На следующей странице он утверждает, что «кристаллография — это результат органа формы» и что мы не получаем идеи шероховатости и гладкости от осязания. — Но я закончу здесь и перейду к забавному описанию Даустерсвивеля в «Антикварии»!
ЭССЕ XV. ОБ ЭГОТИЗМЕ
В «Жизни Сальватора Розы» упоминается, что по случаю выставки его алтарного образа в Риме, в порыве торжества, он сравнил себя с Микеланджело и высказался против Рафаэля, назвав его «жестким», «сухим» и т. д. Оба этих признака стали роковыми для конечного успеха работы: впоследствии картину подвергли суровой критике, что доставило ему немало беспокойства; и большую часть жизни он провел в ссорах с миром за то, что тот восхищался его пейзажами, которые были поистине превосходны, и не восхищался его историческими полотнами, полными изъянов. Сальватору не хватало самопознания и того уважения к другим, которое является одновременно причиной и следствием этого качества. Подобно многим другим, он принял неистовые и раздражительные порывы своеволия (направленные в неверное русло) за импульс гениальности, а свою нечувствительность к огромному превосходству других — за доказательство своего равенства с ними.

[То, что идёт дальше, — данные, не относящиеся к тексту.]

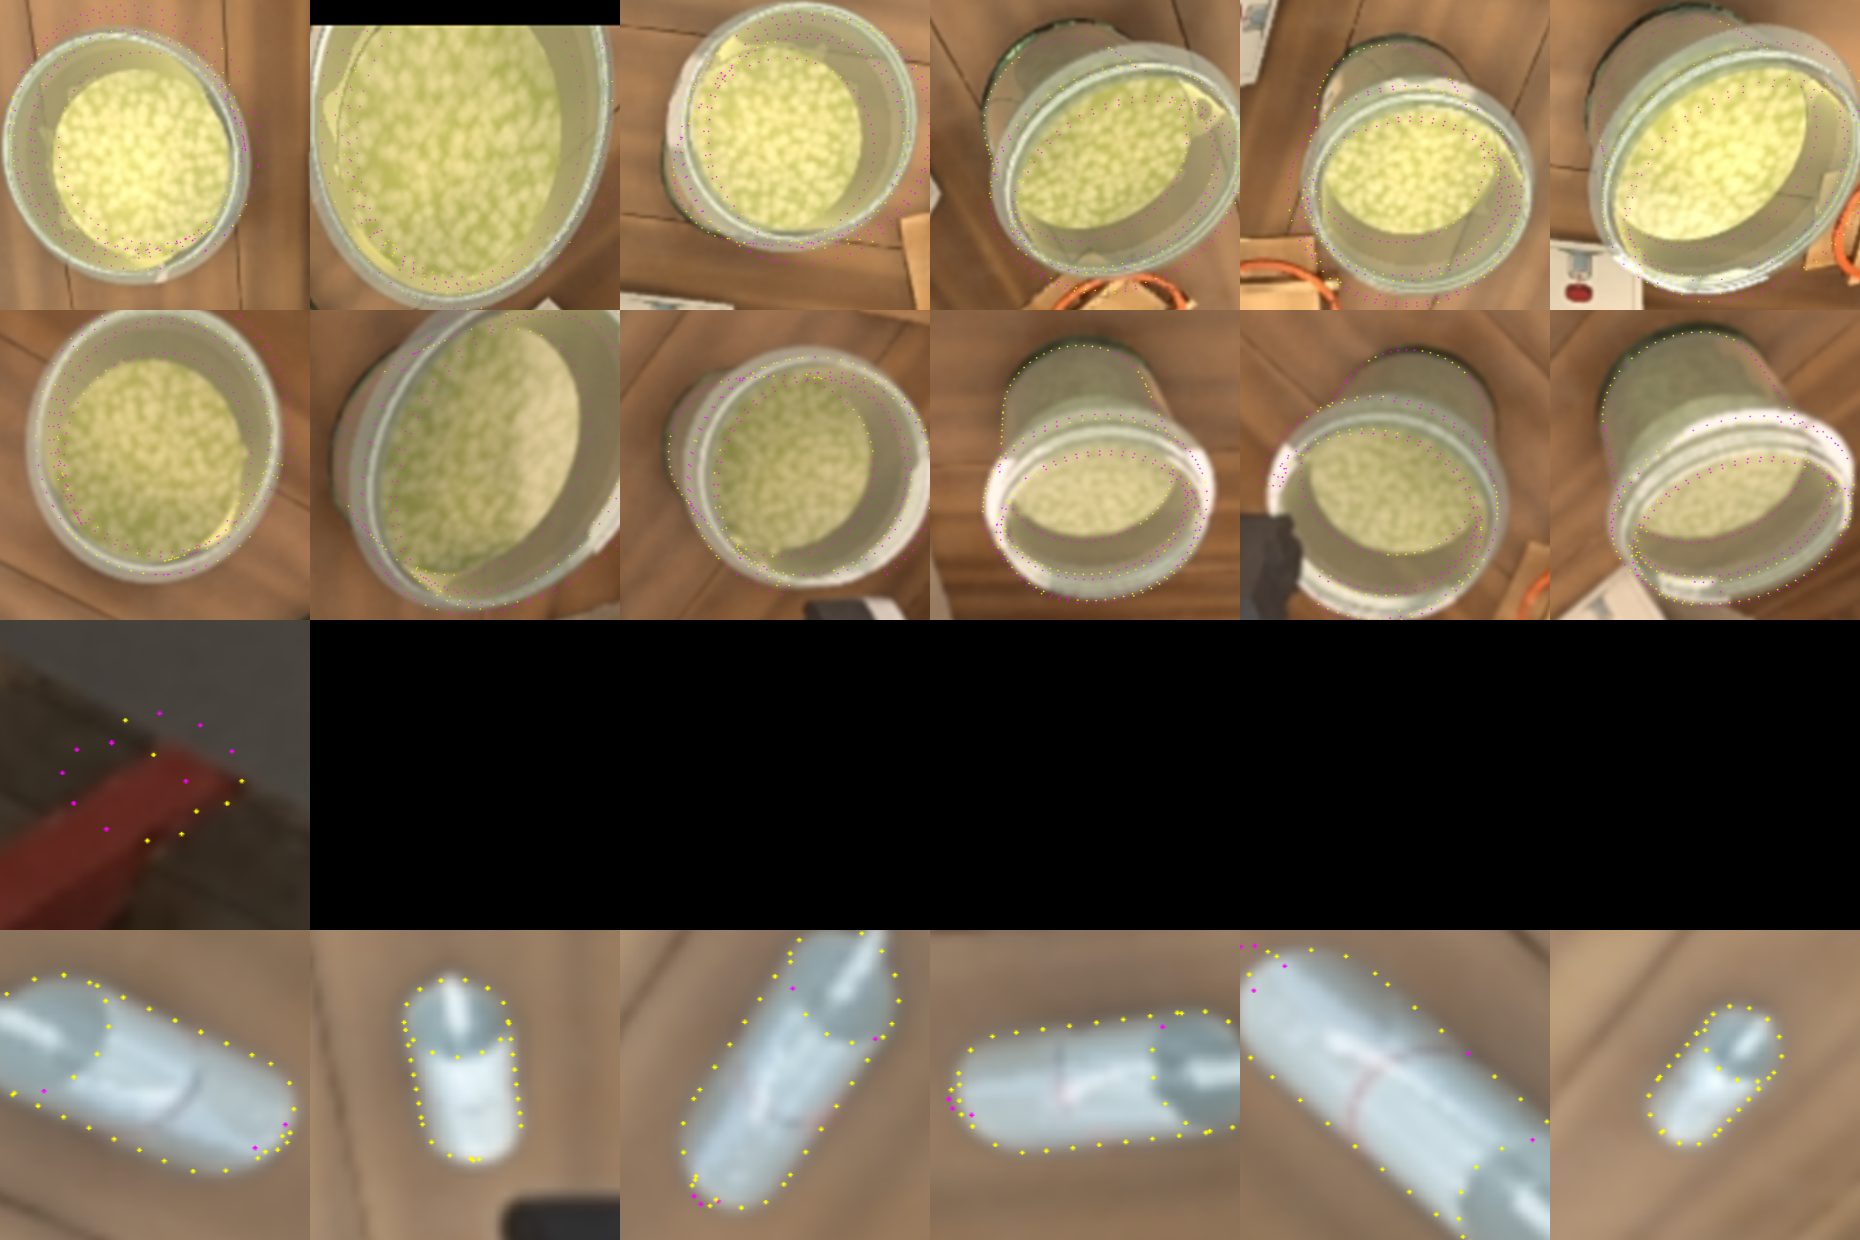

Прежде всего, ничто не предвещает худшего для чьих-либо претензий на высший ранг совершенства, чем бесцеремонное отношение к достижениям других. Тот, кто смело и без оговорок ставит себя вровень с «великими покойниками», обнаруживает недостаток чувства — единственного, что может обеспечить бессмертие его собственным трудам. Когда мы предвосхищаем суждение потомков, это происходит потому, что мы не уверены в нем. Ум, который ставит всех остальных в один ряд со своими собственными неприкрытыми или мнимыми достоинствами, который видит все объекты как бы на переднем плане, который не созерцает возвышенные памятники гения сквозь атмосферу славы, — груб, незрел и отталкивающ, как картина без воздушной перспективы. Время, подобно расстоянию, распространяет дымку и величие вокруг всех вещей. Не замечать этого — значит быть лишенным чувства, значит быть лишенным воображения. И все же есть те, кто вышагивает, исполненные самомнения, и украшают себя перьями воображаемой значимости, словно увенчанные лаврами самой рукой Аполлона. Между Сальватором и Микеланджело не было ничего общего: если бы было, осознание силы, с которой ему пришлось бы соперничать, внушило бы ему трепет и лишило бы дара речи; так что сама фамильярность его подходов доказывала (не меньше, чем что-либо другое) огромную дистанцию, пролегающую между ними. Похоже, только художники имеют привычку ставить себя на равную ногу с величайшими из своих предшественников, продвигаясь, лишь благодаря своему тщеславию и самомнению, к высшим местам в Храме Славы, говоря о себе, Рафаэле и Микеланджело на одном дыхании! Что бы мы подумали о поэте, который объявил бы миру или намекнул в частной беседе, что считает себя полностью равным Гомеру, Мильтону или Шекспиру? Другу было бы слишком неловко говорить такое о нем. Но художники позволяют своим друзьям расхваливать их в истинно «камбизовском» духе, не краснея. Не потому ли, что они часто являются людьми без широкого образования, не имеющими представления ни о чем, что не подпадает под их непосредственное наблюдение, и которые, соответственно, предпочитают живых мертвым, а себя — всему остальному миру? Или же в самой природе профессии есть нечто, фиксирующее взгляд на определенном моменте времени и не связывающее настоящее ни с прошлым, ни с будущим?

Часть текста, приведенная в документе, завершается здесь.